Scaramucci said he wants to let Trump be Trump. Here’s what that looks like 72 hours in.

Impact

Anthony Scaramucci’s tenure as White House communications director has begun — and so too has his plan to let President Donald Trump be Trump.

“I want the president to be the president and I want him to express the full nature of his personality,” Scaramucci said Sunday on Fox News Sunday.

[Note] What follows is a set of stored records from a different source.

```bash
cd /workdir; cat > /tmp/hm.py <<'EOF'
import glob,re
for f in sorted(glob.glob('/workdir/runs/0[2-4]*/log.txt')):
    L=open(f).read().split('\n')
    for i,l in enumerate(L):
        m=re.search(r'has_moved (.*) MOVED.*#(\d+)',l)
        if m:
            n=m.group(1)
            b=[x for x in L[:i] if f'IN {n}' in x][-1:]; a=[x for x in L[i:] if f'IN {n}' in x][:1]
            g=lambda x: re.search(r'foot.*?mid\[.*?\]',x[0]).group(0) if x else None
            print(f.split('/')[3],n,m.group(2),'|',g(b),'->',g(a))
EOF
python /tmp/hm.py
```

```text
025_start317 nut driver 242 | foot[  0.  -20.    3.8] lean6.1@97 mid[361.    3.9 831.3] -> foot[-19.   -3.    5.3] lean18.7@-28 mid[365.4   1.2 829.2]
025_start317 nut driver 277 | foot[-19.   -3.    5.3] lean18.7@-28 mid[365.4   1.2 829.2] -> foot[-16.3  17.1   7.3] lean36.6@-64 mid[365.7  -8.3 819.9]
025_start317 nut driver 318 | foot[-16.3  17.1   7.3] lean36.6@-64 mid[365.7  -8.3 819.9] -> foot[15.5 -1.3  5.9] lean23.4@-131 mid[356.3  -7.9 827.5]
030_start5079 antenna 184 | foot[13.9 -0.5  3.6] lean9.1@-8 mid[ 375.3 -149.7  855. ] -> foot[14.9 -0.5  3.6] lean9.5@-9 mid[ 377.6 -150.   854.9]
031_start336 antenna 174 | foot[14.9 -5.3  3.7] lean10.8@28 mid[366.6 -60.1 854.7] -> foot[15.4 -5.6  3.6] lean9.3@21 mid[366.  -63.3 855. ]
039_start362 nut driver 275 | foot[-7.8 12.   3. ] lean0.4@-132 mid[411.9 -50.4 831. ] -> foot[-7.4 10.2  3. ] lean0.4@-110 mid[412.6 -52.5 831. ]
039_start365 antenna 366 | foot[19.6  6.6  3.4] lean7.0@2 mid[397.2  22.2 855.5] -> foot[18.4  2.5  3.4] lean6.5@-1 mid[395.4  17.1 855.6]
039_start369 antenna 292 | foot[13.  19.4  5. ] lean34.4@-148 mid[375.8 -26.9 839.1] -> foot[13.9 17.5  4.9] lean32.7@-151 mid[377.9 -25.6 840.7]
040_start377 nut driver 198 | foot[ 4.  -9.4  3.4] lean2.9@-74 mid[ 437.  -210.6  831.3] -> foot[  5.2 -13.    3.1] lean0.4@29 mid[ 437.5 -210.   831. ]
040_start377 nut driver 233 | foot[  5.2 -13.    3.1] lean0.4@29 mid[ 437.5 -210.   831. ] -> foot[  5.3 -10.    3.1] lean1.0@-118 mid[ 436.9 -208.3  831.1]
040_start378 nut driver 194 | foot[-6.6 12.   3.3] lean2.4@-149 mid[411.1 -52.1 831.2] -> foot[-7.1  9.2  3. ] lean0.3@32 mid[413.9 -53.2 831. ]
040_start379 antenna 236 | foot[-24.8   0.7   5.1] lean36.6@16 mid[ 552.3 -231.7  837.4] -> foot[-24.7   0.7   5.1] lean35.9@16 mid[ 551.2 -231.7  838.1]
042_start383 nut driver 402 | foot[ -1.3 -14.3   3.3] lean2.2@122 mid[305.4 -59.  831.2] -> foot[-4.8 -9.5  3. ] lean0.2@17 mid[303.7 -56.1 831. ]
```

That plan is in full swing, with Trump rattling off tweets on topics that do nothing to serve his agenda — including commenting on his pardoning powers, attacking members of his own party and even publicly belittling his own attorney general.

Trump has, of course, tweeted distracting and jarring missives since he was inaugurated six months ago — including a vulgar comment about MSNBC’s Mika Brzezinski, a threat to former FBI Director James Comey and a meme depicting himself physically assaulting CNN.

But since Trump announced Scaramucci as communications director roughly three days ago, the tweets seem to have grown more frequent and more angry, suggesting that his revamped communications department is increasingly comfortable with the president controlling his own messaging.

Continuing to tweet about Russia, including explosive comments about pardons and his frustration with “beleaguered” Attorney General Jeff Sessions, ensures that the media will continue to cover the Russia investigation and the palace intrigue into the dysfunction in the White House.

And that won’t do anything to help accomplish his big-ticket agenda items, nor grow his floundering approval rating, which hovers just below 40% — a historic low for a president at the six-month mark of his first term.

Congressional Republicans, frustrated with having to answer for Trump’s behavior, know this is true.

Politico reported Monday that Congressional Republicans are in a state of “despair” as they slowly watch the legislative calendar fly by without passing any of the major reforms both Trump and the GOP promised voters.

Soon, Congress will need to turn to dire agenda items such as raising the debt ceiling and funding the government, which will take precedent over repealing the Affordable Care Act and reforming the tax code, two of Trump and the Republican Party’s biggest promises during the campaign.

And that reality has ticked off Republicans such as Rep. Mike Simpson (R-Idaho).

“I don’t even pay any attention to what is going on with the administration because I don’t care. They’re a distraction. The family is a distraction, the president is a distraction,” Simpson told Politico. “At first, it was ‘Well yeah, this is the guy we elected. He’ll learn, he’ll learn.’ And you just don’t see that happening.”